MY TESTS DON'T AGREE!

David P. Nichols

From SPSS Keywords, Number 66, 1998

A common question asked of SPSS Statistical Support is how to interpret a set of tests that are testing the same or logically related null hypotheses, yet produce different conclusions. The prime example of this would be a situation where an omnibus F-test in an analysis of variance (ANOVA) produces a significance level (p-value) less than a critical alpha (such as .05), but follow up tests comparing levels of the factor do not produce any p-values less than alpha, or conversely, where the omnibus F-test is not significant at the given alpha level, while one or more pairwise comparisons are significant.

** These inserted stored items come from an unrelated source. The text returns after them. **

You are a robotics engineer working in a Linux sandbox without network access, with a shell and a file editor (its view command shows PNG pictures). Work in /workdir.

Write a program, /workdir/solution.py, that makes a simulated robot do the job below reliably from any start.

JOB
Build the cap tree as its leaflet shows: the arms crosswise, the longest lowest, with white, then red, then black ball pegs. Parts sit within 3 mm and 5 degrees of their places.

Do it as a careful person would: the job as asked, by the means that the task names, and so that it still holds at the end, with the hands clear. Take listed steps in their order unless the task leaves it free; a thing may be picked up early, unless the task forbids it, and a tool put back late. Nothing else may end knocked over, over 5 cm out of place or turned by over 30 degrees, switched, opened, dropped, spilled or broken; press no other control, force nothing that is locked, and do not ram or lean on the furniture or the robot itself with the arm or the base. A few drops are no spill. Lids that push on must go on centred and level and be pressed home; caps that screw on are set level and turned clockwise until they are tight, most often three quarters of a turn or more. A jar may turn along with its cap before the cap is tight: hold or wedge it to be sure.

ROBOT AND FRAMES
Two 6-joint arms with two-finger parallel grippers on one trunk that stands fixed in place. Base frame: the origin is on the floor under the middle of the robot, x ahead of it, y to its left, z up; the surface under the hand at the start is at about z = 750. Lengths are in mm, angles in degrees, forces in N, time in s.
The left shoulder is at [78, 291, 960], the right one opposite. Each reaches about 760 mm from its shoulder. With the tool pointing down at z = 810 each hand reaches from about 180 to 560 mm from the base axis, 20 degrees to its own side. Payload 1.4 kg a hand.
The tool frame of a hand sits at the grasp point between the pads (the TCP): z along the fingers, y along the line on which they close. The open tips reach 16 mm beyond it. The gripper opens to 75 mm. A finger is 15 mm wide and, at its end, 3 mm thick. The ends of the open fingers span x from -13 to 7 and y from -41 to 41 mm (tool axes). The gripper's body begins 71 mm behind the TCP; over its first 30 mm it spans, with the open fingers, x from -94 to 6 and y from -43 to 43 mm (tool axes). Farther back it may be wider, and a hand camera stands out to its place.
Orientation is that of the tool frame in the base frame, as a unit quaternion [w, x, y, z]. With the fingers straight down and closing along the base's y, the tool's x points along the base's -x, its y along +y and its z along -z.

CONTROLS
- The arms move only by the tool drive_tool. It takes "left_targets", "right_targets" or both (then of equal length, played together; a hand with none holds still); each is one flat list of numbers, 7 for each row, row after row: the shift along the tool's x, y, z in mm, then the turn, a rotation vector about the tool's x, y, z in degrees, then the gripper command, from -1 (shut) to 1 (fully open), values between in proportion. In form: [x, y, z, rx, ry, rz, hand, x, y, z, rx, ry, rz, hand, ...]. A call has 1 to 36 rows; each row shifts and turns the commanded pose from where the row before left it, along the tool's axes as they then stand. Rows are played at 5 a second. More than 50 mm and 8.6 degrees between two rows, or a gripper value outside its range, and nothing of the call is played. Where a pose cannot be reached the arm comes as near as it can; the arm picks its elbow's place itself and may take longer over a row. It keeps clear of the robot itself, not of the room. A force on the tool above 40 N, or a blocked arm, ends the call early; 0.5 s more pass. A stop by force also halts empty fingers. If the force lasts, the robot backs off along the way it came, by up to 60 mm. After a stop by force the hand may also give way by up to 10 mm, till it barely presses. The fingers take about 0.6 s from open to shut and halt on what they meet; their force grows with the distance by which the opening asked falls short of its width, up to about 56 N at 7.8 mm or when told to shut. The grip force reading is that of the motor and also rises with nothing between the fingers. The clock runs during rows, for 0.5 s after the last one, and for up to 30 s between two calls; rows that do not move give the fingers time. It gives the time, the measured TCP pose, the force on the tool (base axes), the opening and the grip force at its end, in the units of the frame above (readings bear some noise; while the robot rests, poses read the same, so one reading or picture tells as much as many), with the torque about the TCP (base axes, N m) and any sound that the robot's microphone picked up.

For an example, consider a one way ANOVA model of a very simple form: three groups, equal sample sizes, with standard independence, normality, and homogeneity of variance assumptions met. Further, assume that our numbers have been measured without error. The null hypothesis tested by the omnibus F-test is that all three population means are equal:

μ₁ = μ₂ = μ₃.

The null hypothesis tested by a pairwise comparison of groups i and j is that these two population means are equal:

μ_i = μ_j.

The hypotheses tested by the omnibus test and pairwise comparisons are thus logically related: the omnibus null hypothesis is the intersection of all pairwise null hypotheses. That is, all population means can only be equal if any two chosen from the set are equal. However, as many readers may know, the results of significance tests using sample data frequently produce logical contradictions. How can this be?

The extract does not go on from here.